Andamos a cavar o nosso próprio buraco
João Pimenta da Silva teve um sonho. A meio da noite, achou ter tido uma revelação. Sonhou que tinha ouro na cozinha. Estava debaixo do chão, mesmo ao lado do fogão, a fortuna que lhe mudaria a vida. Acordou animado. Só era preciso escavar. E foi isso que fez. Não olhou a meios. Comprou máquinas, ferramentas, contratou um vizinho para o ajudar. Tudo por conta do metal precioso que sabia que ia encontrar. João escavou de dia e de noite, durante mais de um ano. E, quando a chuva veio e o buraco começou a alagar, acionou uma bomba e pediu ajuda a um amigo. Num elevador improvisado, João desceu a meio do buraco, que já tinha então 40 metros de profundidade.
Escorregou e caiu, sem ouro, nem glória.
A história do homem de 71 anos que morreu em busca de um tesouro sonhado foi contada pelos jornais brasileiros. João parece uma personagem inventada, mas não é. Era um homem de carne e osso, e sonho, que vivia em Minas Gerais, no Brasil, e que vendeu tudo o que tinha para seguir as orientações de um espírito que lhe segredou, em sonhos, o lugar onde estaria a sua fortuna.
O ouro nunca apareceu, mas o buraco tem a profundidade equivalente à altura de um prédio de 13 andares. E eu acho que é um monumento que fica para a posteridade sobre o sonho e o desespero, que parecem distantes um do outro, mas andam tantas vezes de mãos dadas, um puxando o outro, umas vezes para o céu, outras para o abismo.
Quantas vezes, procurando o sonho, escavamos o nosso buraco? A obstinação que nos salva é muitas vezes a mesma que nos condena. E é aqui que a porca torce o rabo. Que é como quem diz: quando é que devemos parar de escavar? Quando é que decidimos que um sonho não vale a pena e que o melhor é desistir?
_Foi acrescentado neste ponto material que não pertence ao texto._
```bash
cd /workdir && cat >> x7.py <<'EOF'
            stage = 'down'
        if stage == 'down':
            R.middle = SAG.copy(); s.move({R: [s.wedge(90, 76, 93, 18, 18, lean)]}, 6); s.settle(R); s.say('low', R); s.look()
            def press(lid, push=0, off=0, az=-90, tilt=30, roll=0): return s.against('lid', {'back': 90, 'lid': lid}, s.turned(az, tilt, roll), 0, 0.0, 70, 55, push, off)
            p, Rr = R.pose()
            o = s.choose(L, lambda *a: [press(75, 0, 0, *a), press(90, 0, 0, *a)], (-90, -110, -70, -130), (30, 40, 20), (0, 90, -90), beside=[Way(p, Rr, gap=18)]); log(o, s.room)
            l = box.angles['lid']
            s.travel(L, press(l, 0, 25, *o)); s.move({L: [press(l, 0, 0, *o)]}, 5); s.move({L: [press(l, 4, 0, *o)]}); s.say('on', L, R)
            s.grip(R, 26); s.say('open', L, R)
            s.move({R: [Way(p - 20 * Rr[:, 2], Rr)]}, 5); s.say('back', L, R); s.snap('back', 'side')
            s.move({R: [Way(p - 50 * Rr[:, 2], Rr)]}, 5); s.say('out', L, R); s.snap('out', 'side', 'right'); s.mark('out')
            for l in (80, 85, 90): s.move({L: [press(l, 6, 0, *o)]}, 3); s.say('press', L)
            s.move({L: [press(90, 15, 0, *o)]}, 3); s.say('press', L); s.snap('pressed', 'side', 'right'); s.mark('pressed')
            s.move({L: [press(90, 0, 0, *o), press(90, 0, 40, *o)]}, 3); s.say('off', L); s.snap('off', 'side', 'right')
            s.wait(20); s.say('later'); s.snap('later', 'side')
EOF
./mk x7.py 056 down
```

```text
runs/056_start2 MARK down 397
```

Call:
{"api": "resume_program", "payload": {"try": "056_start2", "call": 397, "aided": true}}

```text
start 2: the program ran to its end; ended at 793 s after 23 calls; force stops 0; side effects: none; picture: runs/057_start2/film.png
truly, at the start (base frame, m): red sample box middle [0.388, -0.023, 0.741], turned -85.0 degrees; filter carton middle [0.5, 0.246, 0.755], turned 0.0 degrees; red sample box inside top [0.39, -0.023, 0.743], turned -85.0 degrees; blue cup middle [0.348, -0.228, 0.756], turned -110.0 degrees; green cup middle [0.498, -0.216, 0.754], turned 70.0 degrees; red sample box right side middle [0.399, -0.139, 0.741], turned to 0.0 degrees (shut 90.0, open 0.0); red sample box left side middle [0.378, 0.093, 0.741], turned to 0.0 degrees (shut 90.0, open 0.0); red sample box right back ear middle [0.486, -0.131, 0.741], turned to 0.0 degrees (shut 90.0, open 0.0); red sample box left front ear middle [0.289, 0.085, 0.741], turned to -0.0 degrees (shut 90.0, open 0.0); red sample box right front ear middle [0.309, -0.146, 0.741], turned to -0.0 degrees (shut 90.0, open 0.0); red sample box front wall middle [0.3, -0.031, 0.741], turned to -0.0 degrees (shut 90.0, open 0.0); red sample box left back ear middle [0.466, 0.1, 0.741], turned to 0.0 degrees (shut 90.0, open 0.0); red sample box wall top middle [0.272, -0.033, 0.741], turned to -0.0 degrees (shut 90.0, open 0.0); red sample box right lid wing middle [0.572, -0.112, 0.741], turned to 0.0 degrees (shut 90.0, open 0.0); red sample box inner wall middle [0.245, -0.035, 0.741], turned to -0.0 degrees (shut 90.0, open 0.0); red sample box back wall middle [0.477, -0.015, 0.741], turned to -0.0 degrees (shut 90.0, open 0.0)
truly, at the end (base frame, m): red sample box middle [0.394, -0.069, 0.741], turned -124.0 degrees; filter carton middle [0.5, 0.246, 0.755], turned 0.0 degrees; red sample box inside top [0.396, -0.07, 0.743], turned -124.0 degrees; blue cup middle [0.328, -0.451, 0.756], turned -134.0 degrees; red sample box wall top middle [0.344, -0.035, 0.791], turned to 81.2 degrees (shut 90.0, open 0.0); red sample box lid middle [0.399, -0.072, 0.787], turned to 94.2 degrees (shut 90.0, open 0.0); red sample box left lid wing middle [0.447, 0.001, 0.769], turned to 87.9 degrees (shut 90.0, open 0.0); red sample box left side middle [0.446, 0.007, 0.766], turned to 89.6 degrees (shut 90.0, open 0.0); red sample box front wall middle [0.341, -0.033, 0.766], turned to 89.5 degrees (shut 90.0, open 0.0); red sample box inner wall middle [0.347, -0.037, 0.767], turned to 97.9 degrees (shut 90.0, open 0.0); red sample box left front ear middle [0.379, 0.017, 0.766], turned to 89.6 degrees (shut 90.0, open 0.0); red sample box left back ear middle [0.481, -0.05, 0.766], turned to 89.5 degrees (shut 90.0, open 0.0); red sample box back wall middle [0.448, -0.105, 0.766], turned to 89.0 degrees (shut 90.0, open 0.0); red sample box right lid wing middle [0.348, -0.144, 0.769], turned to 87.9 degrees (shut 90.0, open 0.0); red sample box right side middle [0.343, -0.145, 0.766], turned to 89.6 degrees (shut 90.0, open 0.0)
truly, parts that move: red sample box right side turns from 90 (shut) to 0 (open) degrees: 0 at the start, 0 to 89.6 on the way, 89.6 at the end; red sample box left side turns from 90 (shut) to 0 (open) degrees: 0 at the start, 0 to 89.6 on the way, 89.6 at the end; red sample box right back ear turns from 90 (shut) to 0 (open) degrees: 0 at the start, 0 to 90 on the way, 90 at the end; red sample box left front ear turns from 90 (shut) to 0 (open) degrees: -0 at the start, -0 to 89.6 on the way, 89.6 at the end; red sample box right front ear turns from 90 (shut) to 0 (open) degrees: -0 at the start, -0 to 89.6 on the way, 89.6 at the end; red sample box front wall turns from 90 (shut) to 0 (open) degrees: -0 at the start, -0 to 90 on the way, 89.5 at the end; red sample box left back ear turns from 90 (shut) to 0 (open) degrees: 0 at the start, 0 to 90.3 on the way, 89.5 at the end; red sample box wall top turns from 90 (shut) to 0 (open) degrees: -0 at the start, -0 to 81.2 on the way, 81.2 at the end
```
A resposta não é fácil. Há quem olhe para João Pimenta da Silva como um pobre louco alucinado, que se deixou guiar pela ganância e pela ilusão. Mas também o podemos ver sob a lente de um romantismo fora de moda, que hoje se convencionou ser ridículo, e descrevê-lo como alguém que apostou tudo num sonho e morreu nessa demanda.
Vivemos num tempo sem heróis, nem sonhos. Mandaram-nos enterrar as utopias e atirar ao chão as estátuas. Passámos a viver de crise em crise, num estado de exceção permanente que se tornou normalidade. E, no entanto, sonhamos. Por muito que a realidade nos oprima e os tecnocratas nos ensinem a não almejar mais do que aquilo que nos dão como certo, continuamos a sonhar.
O problema é que, sem um rumo que nos oriente, sem uma ideia de alternativa, sem, vá, (será que se pode dizer?)... uma utopia, andamos só a escavar o buraco no qual inevitavelmente cairemos todos. Porque o futuro só se faz com esperança. A partir do momento em que aceitamos as distopias como uma espécie de fatalidade, desistimos de construir outra coisa que não seja a nossa própria cova.
O que nos falta é a esperança. É acreditar que o que aí vem pode ser melhor, que pode ser diferente. Andamos há demasiado tempo a boiar na inércia da falta de alternativa. E é nesse terreno, onde o sonho ainda esbraceja contra a torrente do fatalismo, que crescem as sementes do populismo e do extremismo, filhas dessa mesma corrente de pensamento da falta de alternativa, mascarando com ares de novidade a coisa mais velha do mundo. Com a mesma energia com que João cavou o seu buraco, devemos dedicar-nos a construir a esperança. Só ela nos poderá salvar.